アリエル・ネットワーク 取締役 最高執行責任者 小松宏行氏

 P2Pと聞いてどんなイメージが思い浮かぶか。多くの人はファイル交換ソフト「ナップスター」にまつわる少々きな臭いイメージを頭に思い浮かべるかもしれない。もちろん、P2Pという画期的な技術の優位点は理解しているだろう。しかし、技術的な革新性が必ずしもビジネスで成功を収める要因になるとは限らない。アリエル・ネットワークが頭を悩ますのは、自らが絶対の自信を持つP2Pの技術的なイニシアティブにもかかわらず、P2Pという言葉にまとわりつく市場のマイナス・イメージがいまだ完全に払しょくされているわけではない、というつかみ所のない『雰囲気』なのである。

 同社 取締役 最高執行責任者 小松宏行氏は言う。「P2Pにマイナス・イメージがまとわりついた最大の要因は、ユーザーの匿名性である。この匿名性を排除することで、セキュアな状態を維持し、ビジネス・アプリケーションとして信頼できる製品を作り出した」。同社がフレームワークから開発を行ったP2P型グループウェア「アリエル・エアワン」がビジネス・シーンで本格的に受け入れられるには、まずビジネス市場のP2Pに対する向かい風を追い風に変えなければならないのである。

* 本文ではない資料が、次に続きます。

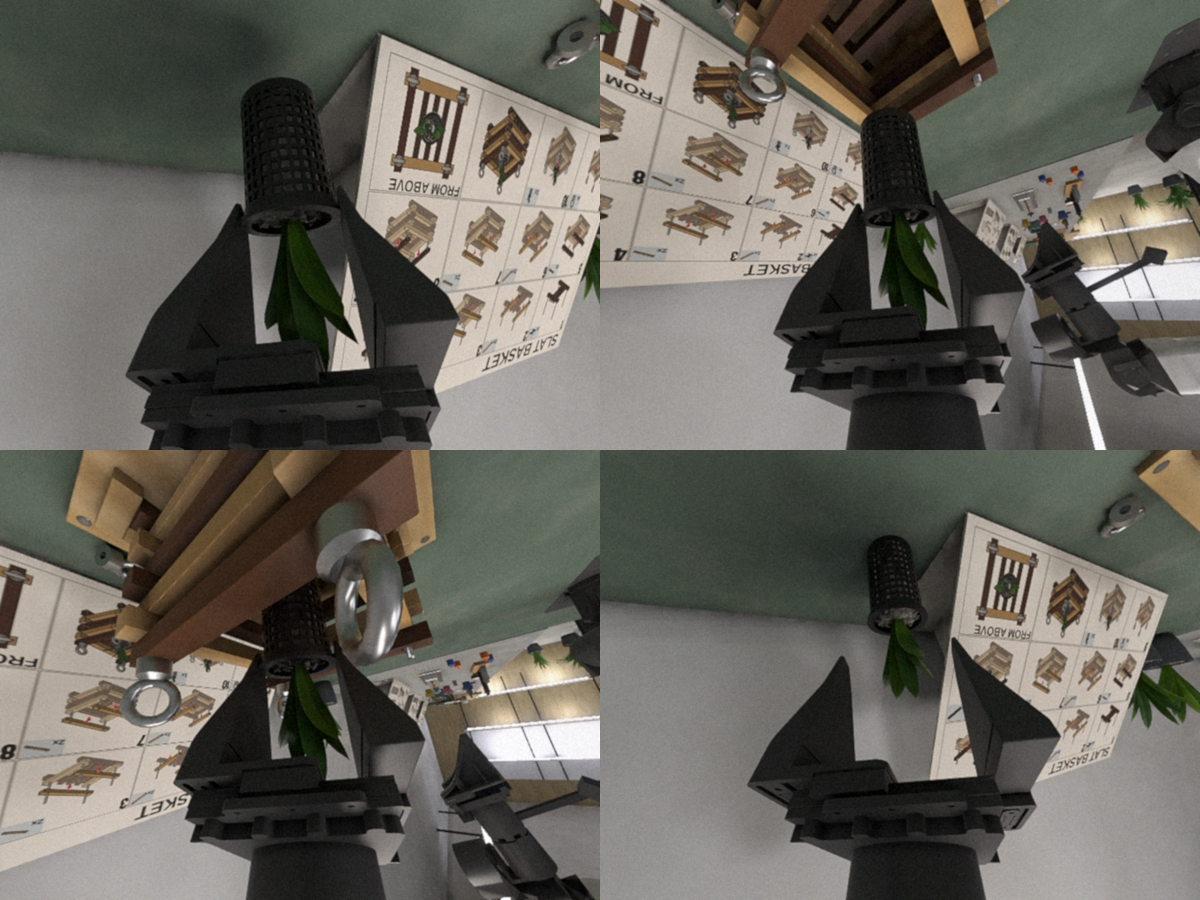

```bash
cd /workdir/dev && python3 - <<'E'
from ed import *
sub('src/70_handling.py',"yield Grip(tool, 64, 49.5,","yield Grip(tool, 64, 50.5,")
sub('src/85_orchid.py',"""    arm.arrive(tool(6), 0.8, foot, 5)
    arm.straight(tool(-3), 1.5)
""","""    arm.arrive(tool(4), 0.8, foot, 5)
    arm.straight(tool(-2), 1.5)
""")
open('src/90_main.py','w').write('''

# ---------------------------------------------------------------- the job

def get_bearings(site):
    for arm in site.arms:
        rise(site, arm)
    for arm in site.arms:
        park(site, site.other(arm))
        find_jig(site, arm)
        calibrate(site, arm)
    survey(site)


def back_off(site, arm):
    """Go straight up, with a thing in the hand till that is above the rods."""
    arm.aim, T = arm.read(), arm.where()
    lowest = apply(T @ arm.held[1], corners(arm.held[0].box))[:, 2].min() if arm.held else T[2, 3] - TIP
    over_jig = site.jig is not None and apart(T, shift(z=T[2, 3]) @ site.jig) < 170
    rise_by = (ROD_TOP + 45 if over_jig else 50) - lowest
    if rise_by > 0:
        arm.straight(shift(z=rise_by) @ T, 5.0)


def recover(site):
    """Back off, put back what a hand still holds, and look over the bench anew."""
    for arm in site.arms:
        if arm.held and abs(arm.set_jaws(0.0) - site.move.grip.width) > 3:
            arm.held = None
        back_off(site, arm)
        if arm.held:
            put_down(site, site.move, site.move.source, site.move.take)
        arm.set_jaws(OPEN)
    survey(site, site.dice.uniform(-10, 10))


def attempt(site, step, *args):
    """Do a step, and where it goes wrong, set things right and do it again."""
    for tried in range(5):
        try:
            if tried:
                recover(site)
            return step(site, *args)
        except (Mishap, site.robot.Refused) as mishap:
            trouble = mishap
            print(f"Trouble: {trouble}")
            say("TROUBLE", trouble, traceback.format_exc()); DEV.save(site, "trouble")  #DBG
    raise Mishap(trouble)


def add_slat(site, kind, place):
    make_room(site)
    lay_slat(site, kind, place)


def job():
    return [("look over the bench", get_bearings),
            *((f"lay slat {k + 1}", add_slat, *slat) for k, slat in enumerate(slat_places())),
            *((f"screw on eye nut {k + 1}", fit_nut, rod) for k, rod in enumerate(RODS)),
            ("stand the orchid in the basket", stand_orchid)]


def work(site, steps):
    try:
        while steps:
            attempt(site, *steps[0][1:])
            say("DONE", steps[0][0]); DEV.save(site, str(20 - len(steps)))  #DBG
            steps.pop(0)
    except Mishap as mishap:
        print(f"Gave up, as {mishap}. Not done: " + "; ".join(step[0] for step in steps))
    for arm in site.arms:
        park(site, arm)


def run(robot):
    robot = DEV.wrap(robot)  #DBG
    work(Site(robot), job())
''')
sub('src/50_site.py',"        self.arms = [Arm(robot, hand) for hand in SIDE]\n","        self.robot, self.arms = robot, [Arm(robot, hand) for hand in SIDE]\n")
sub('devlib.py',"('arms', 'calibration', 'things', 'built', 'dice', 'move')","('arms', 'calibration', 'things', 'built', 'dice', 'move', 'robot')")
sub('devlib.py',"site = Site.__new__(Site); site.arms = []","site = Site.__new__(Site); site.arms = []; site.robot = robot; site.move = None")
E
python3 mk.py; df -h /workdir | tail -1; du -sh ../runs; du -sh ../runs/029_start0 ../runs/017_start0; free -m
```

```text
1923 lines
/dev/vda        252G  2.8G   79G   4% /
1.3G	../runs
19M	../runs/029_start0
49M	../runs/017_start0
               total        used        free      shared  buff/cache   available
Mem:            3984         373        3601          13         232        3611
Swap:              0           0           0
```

 9月2日、同社が発表したのは小・中規模企業向けグループウェア「アリエル・エアワン」の後継版に加え、「アリエル・エアワン」にプロジェクト管理機能やToDo管理機能などを搭載した「アリエル・エアワン・プロ」の2製品。ビジネス・シーンで受け入れられる最大の要因ともなるセキュリティ対策として、大きく3層に分けて独自の機能を搭載している。プロジェクトの単位である「ルーム」にはルームの管理者(プロジェクトの管理者)が必ず設定されるが、参加者はルーム管理者の『招待』がなければプロジェクトのメンバーとして登録されない仕組みとなっている。また、ユーザーは、ソフトウェアの登録時にメールアドレスをIDとして、RSAの鍵ペアとx.509ベースの証明書を取得することになる。この鍵ペアと証明書がベースとなって本人の特定を行い、第三者の不正利用を遮断する。さらに、作成したデータは自動的に暗号化を施すことが可能となっている。機能面では、P2Pの弱点ともいえるクライアントのモバイル時、電源遮断時の動作をサポートする仕組みを用意するなど、さまざまな工夫を凝らしている。

 2003年8月終了時点で同社の顧客は「1万ユーザー」(小松氏)。同社では2004年3月までに2万ユーザーの獲得を目指すと意気込んでいる。

(編集局 谷古宇浩司)

[関連リンク]
アリエル・ネットワーク

[関連記事]
PtoP対応アプリ開発基盤を提供開始、アリエル (@ITNews)
PtoP型コラボレーションを企業に、日本初の製品がアリエルから (@ITNews)
PtoPを誤解している人々へ送る、「ArielAirONE」の威力 (@ITNews)
PtoPの盲点を克服した「Ariel AirOne」新版が春に登場予定 (@ITNews)
サンのPtoPは「JXTA」、ビル・ジョイが発表 (@ITNews)

情報をお寄せください:



@ITメールマガジン 新着情報やスタッフのコラムがメールで届きます(無料)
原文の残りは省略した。